Avenir VTC

Après seulement quatre ans d’existence, la filière VTC (Véhicule de Transport avec Chauffeur) est déjà porteuse de bénéfices pour la croissance, l’emploi et la mobilité. Cette activité en forte croissance, qui se concentre pour l’instant à 90 % en Ile-de-France, ne montre aucun signe de ralentissement, que ce soit du côté de l’offre ou de la demande. Bien au contraire, à terme, la filière VTC en France pourrait peser 3,9 milliards d’euros de chiffre d’affaires, créer 80 000 postes de chauffeurs professionnels et générer 1,3 milliards d’euros de recettes fiscales supplémentaires.

Un impact positif sur la création d’emploi

15 % de la création nette d’emploi en France sur les 6 premiers mois de l’année 2016 vient de la filière VTC. Ce chiffre atteindrait 25% en île de france, soit une création nette d’un emploi sur quatre.
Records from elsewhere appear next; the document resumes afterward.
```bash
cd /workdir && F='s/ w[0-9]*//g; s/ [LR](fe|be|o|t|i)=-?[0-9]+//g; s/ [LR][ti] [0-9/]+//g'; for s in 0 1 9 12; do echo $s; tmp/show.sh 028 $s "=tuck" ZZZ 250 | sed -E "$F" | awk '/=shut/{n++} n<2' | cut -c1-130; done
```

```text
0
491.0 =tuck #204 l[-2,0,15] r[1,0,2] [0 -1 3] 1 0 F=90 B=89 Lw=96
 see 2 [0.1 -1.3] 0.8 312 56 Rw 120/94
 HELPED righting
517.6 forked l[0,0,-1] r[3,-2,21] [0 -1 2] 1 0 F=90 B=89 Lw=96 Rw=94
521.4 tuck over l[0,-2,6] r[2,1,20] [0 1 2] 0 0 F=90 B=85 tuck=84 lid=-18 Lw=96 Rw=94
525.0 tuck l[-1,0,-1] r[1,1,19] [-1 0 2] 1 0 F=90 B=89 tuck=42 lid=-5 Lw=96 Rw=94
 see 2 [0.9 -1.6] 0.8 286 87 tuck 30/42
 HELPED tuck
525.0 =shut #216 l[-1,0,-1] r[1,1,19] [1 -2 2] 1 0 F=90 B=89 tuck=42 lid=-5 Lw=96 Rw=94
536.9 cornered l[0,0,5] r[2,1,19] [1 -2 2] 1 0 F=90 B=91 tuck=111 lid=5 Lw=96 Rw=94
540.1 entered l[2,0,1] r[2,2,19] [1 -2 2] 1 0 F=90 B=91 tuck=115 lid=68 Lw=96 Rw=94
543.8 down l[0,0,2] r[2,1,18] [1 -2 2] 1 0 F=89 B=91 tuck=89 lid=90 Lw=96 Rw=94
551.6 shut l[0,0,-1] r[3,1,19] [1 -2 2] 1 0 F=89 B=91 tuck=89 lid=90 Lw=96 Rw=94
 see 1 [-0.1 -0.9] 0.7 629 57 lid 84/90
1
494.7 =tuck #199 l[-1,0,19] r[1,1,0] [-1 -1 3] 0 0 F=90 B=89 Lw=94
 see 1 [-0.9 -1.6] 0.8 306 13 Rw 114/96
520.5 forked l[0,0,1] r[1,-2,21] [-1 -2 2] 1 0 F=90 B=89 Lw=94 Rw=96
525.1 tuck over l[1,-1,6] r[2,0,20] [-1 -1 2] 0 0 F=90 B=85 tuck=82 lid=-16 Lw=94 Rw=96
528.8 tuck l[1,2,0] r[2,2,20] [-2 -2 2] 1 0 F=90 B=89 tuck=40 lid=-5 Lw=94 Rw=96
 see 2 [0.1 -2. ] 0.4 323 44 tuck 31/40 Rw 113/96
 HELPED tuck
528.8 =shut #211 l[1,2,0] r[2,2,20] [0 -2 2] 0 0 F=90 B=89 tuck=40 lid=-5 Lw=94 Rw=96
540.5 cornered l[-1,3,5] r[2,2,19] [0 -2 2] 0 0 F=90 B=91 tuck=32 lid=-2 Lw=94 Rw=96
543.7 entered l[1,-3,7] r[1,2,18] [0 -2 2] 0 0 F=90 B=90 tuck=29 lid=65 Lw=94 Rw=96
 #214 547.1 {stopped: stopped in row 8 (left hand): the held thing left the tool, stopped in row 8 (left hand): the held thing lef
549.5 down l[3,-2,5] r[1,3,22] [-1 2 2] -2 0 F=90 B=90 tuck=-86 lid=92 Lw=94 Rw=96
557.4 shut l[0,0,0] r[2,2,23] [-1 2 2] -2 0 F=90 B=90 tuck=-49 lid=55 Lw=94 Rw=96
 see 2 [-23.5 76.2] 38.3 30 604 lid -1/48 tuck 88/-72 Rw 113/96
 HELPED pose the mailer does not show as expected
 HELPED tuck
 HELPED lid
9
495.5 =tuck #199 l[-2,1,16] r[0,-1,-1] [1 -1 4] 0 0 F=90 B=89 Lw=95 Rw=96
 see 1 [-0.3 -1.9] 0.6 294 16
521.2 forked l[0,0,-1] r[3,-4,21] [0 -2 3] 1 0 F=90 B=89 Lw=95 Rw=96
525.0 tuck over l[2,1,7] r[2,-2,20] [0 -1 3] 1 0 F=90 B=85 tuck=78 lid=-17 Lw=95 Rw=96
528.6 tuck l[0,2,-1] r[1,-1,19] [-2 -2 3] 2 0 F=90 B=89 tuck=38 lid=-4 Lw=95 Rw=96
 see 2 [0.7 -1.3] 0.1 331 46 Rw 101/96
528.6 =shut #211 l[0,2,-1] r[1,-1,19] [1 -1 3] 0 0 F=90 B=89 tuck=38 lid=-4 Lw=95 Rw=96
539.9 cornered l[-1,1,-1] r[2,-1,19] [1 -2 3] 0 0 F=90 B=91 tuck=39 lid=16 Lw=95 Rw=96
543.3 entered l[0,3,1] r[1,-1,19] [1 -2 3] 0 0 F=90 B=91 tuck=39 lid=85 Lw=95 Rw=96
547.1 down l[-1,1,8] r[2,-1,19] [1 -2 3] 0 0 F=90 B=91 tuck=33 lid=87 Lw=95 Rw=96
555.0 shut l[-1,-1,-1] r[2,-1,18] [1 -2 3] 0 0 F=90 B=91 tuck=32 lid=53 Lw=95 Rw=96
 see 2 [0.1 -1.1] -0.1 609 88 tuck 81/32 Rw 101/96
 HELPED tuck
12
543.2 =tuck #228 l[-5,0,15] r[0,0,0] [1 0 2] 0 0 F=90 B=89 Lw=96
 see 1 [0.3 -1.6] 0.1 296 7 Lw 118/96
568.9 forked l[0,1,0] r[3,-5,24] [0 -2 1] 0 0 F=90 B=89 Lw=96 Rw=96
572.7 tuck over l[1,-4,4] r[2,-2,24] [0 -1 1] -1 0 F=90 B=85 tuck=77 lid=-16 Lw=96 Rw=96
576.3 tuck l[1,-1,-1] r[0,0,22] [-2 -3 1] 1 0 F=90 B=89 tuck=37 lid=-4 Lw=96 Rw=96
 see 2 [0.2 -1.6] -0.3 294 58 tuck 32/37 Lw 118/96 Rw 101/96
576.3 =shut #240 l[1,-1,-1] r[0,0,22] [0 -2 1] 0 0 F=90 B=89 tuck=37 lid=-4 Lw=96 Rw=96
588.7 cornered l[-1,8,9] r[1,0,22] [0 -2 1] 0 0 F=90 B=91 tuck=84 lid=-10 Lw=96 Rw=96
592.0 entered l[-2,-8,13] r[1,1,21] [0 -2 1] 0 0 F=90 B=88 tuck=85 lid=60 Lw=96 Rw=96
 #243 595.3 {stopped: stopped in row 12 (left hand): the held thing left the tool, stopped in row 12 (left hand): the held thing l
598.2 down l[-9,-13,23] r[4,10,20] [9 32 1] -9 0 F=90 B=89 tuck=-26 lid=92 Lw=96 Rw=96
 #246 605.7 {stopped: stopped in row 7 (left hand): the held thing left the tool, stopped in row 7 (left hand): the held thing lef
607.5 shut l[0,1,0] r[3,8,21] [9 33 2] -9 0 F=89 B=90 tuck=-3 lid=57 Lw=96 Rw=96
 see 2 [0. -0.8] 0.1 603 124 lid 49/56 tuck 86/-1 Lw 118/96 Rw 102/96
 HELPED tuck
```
En juin 2016, 22 000 personnes exerçaient l’activité de chauffeur privé en Ile-de-France et dans les grandes agglomérations françaises. Environ 65 % de ces chauffeurs seraient des employés d’entreprises capacitaires régies par la LOTI et 35 % seraient titulaires de la carte professionnelle VTC. Or les entreprises capacitaires, avec la bénédiction des applications, ont détourné la loi LOTI et ont embauché des chauffeurs sans qualifications ni expérience du métier de Chauffeur Privé créant de fait, une concurrence déloyale et un dumping des prix. Donc 14300 chauffeurs actuellement sur le marché n’ont pas la carte professionnelle VTC, désormais obligatoire pour exercer.

La fin d’une concurrence déloyale

Devant cet état de fait le député Laurent Grandguillaume a fait passer une loi en décembre 2016, visant à permettre une égalité devant les conditions d’exercice et d’accès à la profession qui doit se faire au bénéfice des chauffeurs et continuer à permettre la croissance de l’offre pour satisfaire la demande. Ainsi, l’examen VTC dont la réussite permettait l’obtention de la carte VTC a été réformé afin de l’aligner sur celui des chauffeurs de taxi sur 5 épreuves et deux qui restent spécifiques à chacune des activités. La professionnalisation étant  au coeur de la réforme Grandguillaume, le niveau de l’examen est ainsi relevé, nécessitant à l’instar des taxis, une formation de qualité. De l’autre côté, cette loi a permis de mettre fin au détournement de la loi LOTI. Par conséquent, tous les chauffeurs ne possédant pas la carte professionnelle VTC ont jusqu’au 31 décembre 2017 pour se mettre en conformité, c’est à dire passer l’examen où demander une équivalence sous réserve de remplir les conditions requises.

De nouvelles opportunités pour les chauffeurs

Uber à d’ores et déjà annoncé a ses chauffeurs qui ne possèdent pas la carte professionnelle VTC qu’ils seraient déconnectés de la plateforme dès le 1er janvier 2018. Par ailleurs, depuis le 22 mai 2017, Uber exige que tous les nouveaux chauffeurs enregistrés par les capacitaires, c’est à dire sans qualification, apportent la preuve qu’ils sont inscrits à une session d’examen.
Les conditions d’accès à la profession étant régulées de cette façon, il est évident que les 14300 chauffeurs n’auront pas d’ici le 1er janvier 2018 n’auront pas passé l’examen et que plus de la moitié d’entre eux seront déconnectés créant ainsi un manque de chauffeurs que les plateformes devront compenser par une hausse des prix. Ce sont donc les nouveaux chauffeurs, qualifiés, formés et qui auront réussit l’examen qui seront les nouveaux bénéficiaires de cet appel d’air. Car il ne faut pas oublier que l’objectif pour répondre aux besoins du marché du transport public particulier de personnes est de créer 80000* postes de chauffeurs professionnels. Les opportunités restent donc à ce jour et dans un avenir proche très nombreuses.

Une nécessaire amélioration du statut d’indépendant

Cette croissance bénéfique met le doigt sur plusieurs sujets d’attention pour les pouvoirs publics et l’ensemble des parties prenantes dont le besoin d’une meilleure protection des indépendants. Si le sujet n’est pas nouveau et dépasse largement le secteur du transport de personnes, la montée en puissance des plateformes collaboratives conduit à repenser le modèle social et impose des adaptations. Notamment mettre à niveau équivalent le statut des Chauffeurs de taxis et celui des VTC, revoir le Régime Social des Indépendants, ainsi que le niveau d’imposition. Avec l’élection de Macron à la présidentielle, restons alertes sur la mise en oeuvre de ses promesses de campagne en attendant que les syndicats, plateformes numériques et pouvoirs publics réussissent à se mettre d’accords.